How do you compete with Google search advertising? Billions of people use their search engine and keep coming back day after day.
The closest competitor is BING – Microsoft’s offering – which is a sizable distance behind. Microsoft posted revenues of $3.2bn from search/news advertising in their most recent quarterly results compared to Google’s $42.6bn for search.
While some would give up with such a competitor so far ahead, the prize to capture market share is tempting. According to Microsoft, each percentage point gained represents an extra $2bn in advertising revenue.
So, what can they do? Microsoft is not going to advertise its way to market share. Somehow, it has to build a better product. You would have thought that would have been a tough ask with the resources Google can bring to the table.
Enter the company Open AI.
Open AI was founded in 2015 by a collection of smart people as an independent research organization with a focus on developing the use of artificial intelligence.

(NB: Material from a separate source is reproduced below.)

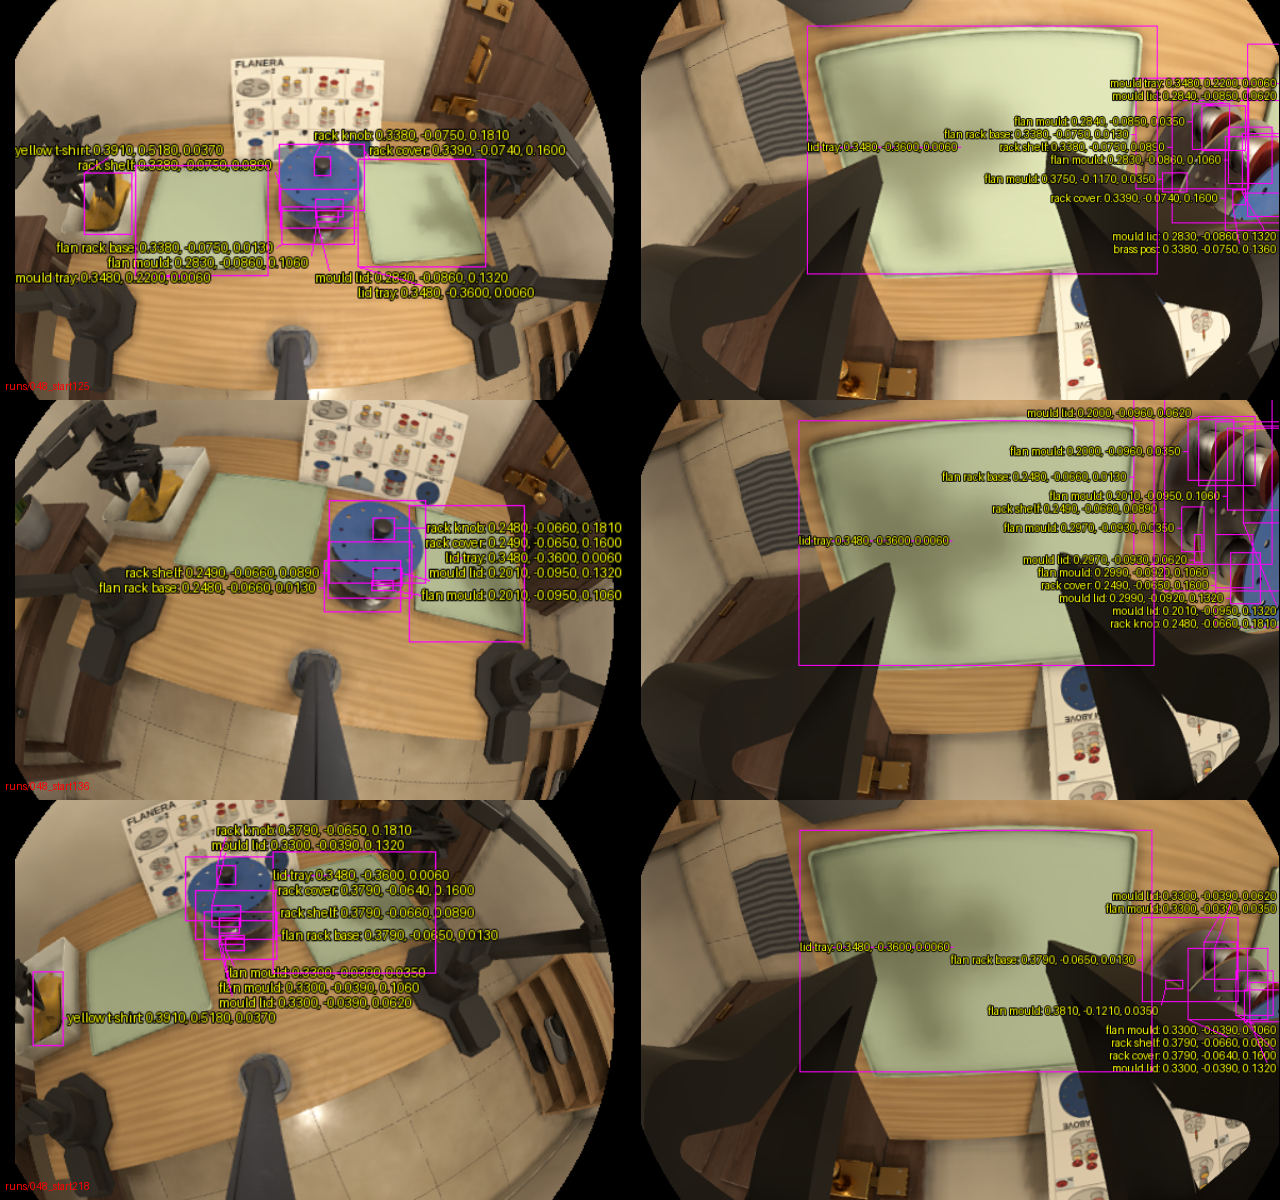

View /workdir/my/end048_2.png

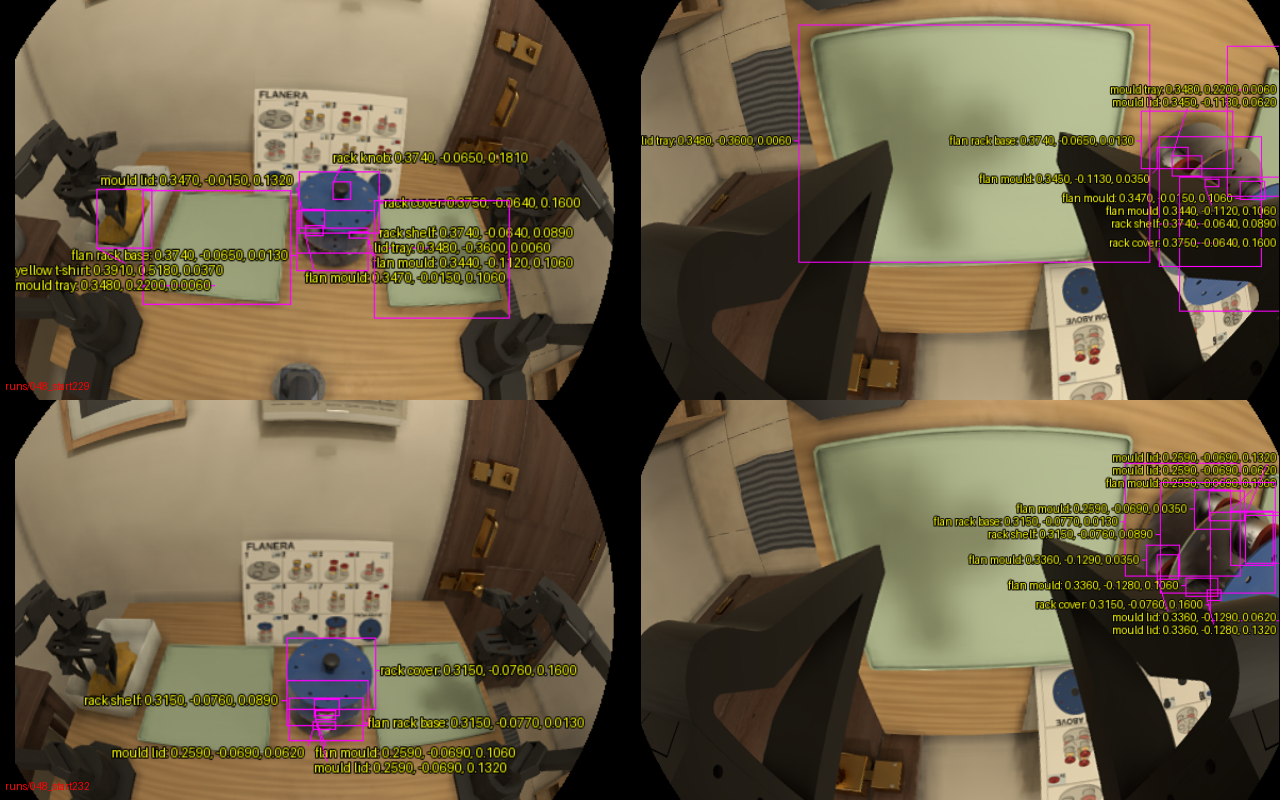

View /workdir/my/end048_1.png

Back in July 2020, Microsoft and Open AI signed a strategic partnership.
Each provides mutual access to their technology to support their respective growth plans. Microsoft gets to bolt some advanced AI technologies into its tools, and Open AI leverages the sizable tech resources on offer from Microsoft.
All this was looking quite benign. Another large tech company invests in a small start-up with lofty ambitions in Artificial Intelligence. This all changed late last November when Open AI released the product Chat GTP.
You “chatted” with the product, and it “chatted” back with answers across a breadth of knowledge areas with a depth of understanding we had never seen before. Nobody knows how much data Chat GTP has gobbled up to seed its knowledge, but the thinking is around tens of billions of words or more.
The results were crazy, and now there are around 100 million users hanging off the product. People used it to write jokes, develop essays, and generally disrupt our thinking on how knowledge was going to be found and delivered on the Internet.
Launched as a free product, people can now pay to subscribe to Chat GTP Plus for a monthly fee. Unlike its free cousin, you are not blocked when demand climbs, and you have priority access to the latest updates.
About a month ago, a customer asked me how Microsoft would leverage this partnership and whether BING would be altered in some way to support it.
“Nah,” I said. My thinking was it would be quickly bolted into the content creation tools of MS Word while also helping people tackle the complex areas of formulas in MS Excel.
I was wrong.
Recently, Microsoft presented the launch of their new AI-powered version of BING. Now, not only will you receive results down the middle part of the results page, but also to the side, a natural language response to your request is delivered.
And, like all good Ginsu knife promotions, there’s more.
Download their Edge browser, and once you are approved to use the latest offering, things start to get even more interesting.
Apparently, in one demonstration, a Microsoft staffer browsed to a large shopping site using the AI-powered Edge browser. Here they opened a PDF file showing some recent quarterly earnings statement and asked Edge to summarize the key points from the document and create a table comparing this data to a similar financial dump of data from a competing company. The Edge-powered AI did it all in seconds.
Using a search engine that just shows you a flat list of search results sounds quite boring in comparison, doesn’t it?
So, what is Google doing while this story plays out?
Well, they recently launched Bard, their AI product with supposedly similar capability. A few stumbling blocks have arisen on the way, but the race is on, with the giant seemingly following the minnow.
This all bodes well for digital marketers. Having a more credible search engine to compete with Google is only a good thing. We have been advertising on BING for many years now, and I am looking forward to increased traffic volumes as more people head this way to experience the AI version of search.